兩個下人不敢唐突地直視,只偷偷地瞅了幾眼。蠱疆之人大多喜歡用養顏蠱,以使得自己變得愈加貌美,但那種美大多有些不真實,給人一種畫出來的虛假感,而這北堂公子是他們蠱疆出了名的美男子,從不用任何養顏蠱,這種美要自然真實得多,卻又讓人不敢生出半分褻瀆之心。

兩人正感嘆這北堂公子的俊美時,繼他之後,馬車內竟又一前一後出來兩個人。一個容顏絲毫不遜於北堂公子的男人懶散地下了車,然後將手也伸到了馬車門簾子下。

這男人長得太過妖嬈,面容不同於北堂公子的那種深邃立體美,而是一種精致近乎完美的媚!他的長相絲毫不顯得陰柔,卻有著比女人還要完美的五官,從狹長微挑的眸,到晶瑩挺直的鼻梁,再到那兩瓣泛著水潤光澤的薄唇,無一不讓人驚艷。

“畫畫,到了。”那男子對著正在下馬車的女子道,壓低放柔的聲音帶著一種說不出的魅惑,好似聽了這聲音心裏都來蕩漾起一圈漣漪似的。

似乎註意到外人的視線,那人慢慢轉頭,看向兩個打量他的下人,那一瞬間的目光陰沈毒辣得讓人覺得恍若被毒蛇盯上了一樣,渾身發怵。

果然……越美的人越是可怕。

兩個下人立馬移開了目光,眼角餘光卻掃到了那個最後下車的女人。那女子亦是十分貌美,跟蠱疆那些上位者裏的女人不同,她的美是充滿靈動和生機的,特別是那雙晶亮若星的眸子,看著一個人的時候,那人的整個身影都能倒影其中。

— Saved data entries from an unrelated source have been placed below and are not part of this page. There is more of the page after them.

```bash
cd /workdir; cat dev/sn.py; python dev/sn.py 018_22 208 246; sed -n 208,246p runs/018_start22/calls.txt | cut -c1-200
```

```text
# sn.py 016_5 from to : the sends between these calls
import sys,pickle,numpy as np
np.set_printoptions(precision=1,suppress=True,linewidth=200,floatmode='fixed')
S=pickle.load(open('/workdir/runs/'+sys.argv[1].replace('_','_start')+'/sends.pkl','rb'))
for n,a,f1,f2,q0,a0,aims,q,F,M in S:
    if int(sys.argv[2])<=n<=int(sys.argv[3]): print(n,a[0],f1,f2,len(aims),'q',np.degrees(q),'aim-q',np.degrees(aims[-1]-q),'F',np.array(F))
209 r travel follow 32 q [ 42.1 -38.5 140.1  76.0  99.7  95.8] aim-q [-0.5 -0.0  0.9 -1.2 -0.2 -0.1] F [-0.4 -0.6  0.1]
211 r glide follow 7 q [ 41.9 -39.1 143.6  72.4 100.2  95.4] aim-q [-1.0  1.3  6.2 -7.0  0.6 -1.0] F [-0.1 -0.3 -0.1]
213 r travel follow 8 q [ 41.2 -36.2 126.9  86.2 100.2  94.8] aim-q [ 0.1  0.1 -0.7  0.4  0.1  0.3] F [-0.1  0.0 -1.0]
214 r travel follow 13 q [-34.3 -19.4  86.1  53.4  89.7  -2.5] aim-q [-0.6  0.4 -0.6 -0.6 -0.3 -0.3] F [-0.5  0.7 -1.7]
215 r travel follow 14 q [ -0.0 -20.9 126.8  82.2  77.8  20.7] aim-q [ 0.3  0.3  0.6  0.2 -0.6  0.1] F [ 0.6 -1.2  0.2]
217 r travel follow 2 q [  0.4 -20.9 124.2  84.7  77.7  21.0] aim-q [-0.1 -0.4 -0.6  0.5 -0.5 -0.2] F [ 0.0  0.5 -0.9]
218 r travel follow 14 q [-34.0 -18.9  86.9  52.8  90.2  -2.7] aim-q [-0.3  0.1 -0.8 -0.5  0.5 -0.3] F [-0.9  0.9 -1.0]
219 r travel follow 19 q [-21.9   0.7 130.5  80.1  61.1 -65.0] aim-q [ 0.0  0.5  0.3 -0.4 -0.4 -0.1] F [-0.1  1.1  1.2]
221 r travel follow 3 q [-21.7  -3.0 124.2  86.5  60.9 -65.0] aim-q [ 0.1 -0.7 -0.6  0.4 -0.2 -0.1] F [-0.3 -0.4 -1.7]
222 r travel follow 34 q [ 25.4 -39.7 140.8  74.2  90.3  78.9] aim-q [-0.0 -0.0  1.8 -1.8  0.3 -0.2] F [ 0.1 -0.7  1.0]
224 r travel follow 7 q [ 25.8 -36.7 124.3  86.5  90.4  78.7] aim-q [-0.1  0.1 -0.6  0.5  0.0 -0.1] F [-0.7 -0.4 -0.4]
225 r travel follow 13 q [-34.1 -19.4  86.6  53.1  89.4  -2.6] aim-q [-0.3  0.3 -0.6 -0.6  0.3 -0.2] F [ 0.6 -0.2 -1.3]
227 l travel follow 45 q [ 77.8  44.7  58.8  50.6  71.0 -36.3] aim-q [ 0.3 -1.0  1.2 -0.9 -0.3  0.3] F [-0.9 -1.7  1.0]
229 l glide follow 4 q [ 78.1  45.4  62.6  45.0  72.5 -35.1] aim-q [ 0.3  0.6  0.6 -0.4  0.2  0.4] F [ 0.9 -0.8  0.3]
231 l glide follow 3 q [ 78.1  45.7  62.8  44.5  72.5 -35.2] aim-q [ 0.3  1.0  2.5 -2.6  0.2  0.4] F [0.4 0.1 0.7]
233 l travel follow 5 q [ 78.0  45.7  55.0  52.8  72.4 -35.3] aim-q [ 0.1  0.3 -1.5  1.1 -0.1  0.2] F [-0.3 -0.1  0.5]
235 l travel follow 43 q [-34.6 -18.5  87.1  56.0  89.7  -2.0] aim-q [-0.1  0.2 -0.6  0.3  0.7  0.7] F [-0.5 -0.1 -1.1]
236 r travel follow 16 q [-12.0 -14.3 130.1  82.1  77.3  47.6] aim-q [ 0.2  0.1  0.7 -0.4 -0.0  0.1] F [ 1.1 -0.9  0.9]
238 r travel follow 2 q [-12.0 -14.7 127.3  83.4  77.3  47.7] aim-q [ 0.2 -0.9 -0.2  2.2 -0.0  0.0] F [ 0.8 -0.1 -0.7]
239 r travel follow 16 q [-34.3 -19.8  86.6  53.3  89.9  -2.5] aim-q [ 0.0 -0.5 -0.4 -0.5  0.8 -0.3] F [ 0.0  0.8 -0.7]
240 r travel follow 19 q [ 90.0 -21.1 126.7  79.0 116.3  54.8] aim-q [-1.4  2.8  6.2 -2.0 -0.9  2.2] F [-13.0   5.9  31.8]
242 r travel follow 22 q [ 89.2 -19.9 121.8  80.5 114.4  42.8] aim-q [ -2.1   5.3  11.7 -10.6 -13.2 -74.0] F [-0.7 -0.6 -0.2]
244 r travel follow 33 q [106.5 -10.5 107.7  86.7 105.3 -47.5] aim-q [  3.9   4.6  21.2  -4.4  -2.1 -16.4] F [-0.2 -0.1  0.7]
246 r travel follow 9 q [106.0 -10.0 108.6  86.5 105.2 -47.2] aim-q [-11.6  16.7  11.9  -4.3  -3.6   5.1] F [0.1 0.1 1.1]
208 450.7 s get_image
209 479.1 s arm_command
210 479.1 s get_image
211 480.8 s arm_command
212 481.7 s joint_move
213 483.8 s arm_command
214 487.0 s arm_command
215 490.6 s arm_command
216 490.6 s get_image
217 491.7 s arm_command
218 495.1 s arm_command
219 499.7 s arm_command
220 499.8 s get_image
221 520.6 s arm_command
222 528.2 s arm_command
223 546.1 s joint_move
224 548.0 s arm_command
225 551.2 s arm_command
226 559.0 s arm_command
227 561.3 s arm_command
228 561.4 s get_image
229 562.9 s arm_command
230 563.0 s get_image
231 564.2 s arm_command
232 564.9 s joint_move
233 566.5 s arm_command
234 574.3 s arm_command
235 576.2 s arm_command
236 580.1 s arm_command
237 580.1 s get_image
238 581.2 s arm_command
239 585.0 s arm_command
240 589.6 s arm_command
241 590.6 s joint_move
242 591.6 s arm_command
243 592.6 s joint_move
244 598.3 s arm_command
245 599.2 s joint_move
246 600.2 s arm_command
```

而剛才被他們忽視的兩個跟在馬車一側的陌生人,此時端詳之後,也發現氣質不凡。

這些人他們以前絕對沒有見過,而幾乎是見了一眼,兩人就能肯定這些人不是歃血族族人。擁有這等相貌的人若是歃血族族人的話,祭司堂的人又豈會不知,沒有什麽能逃過祭司堂的眼睛。

“若青,若石,你們怎麽來了?”北堂洌掃了兩人一眼,問道,然後調頭對劉叔說,“劉叔,你先去安置馬車吧,這馬跑了一路,也沒怎麽吃草。”

劉叔淡笑道:“知道了,我這就去。”之後,牽著馬朝右側的小道走去,那邊似乎有個專門安置車馬的大棚。只是這劉叔走前,還不忘朝姬沐離幾人投去意味深長的一眼。

“北堂公子,大長老有事找您,讓小的吩咐你回來後過去一趟。”那個冬瓜臉的若青回道,態度十分恭敬。

“好像是關於此次試煉的事情。”圓臉的若石補道。

“哦?”北堂洌聲調一揚,淺笑著轉了轉手中的瓶子,“大師伯什麽時候如此關心我的事情了。”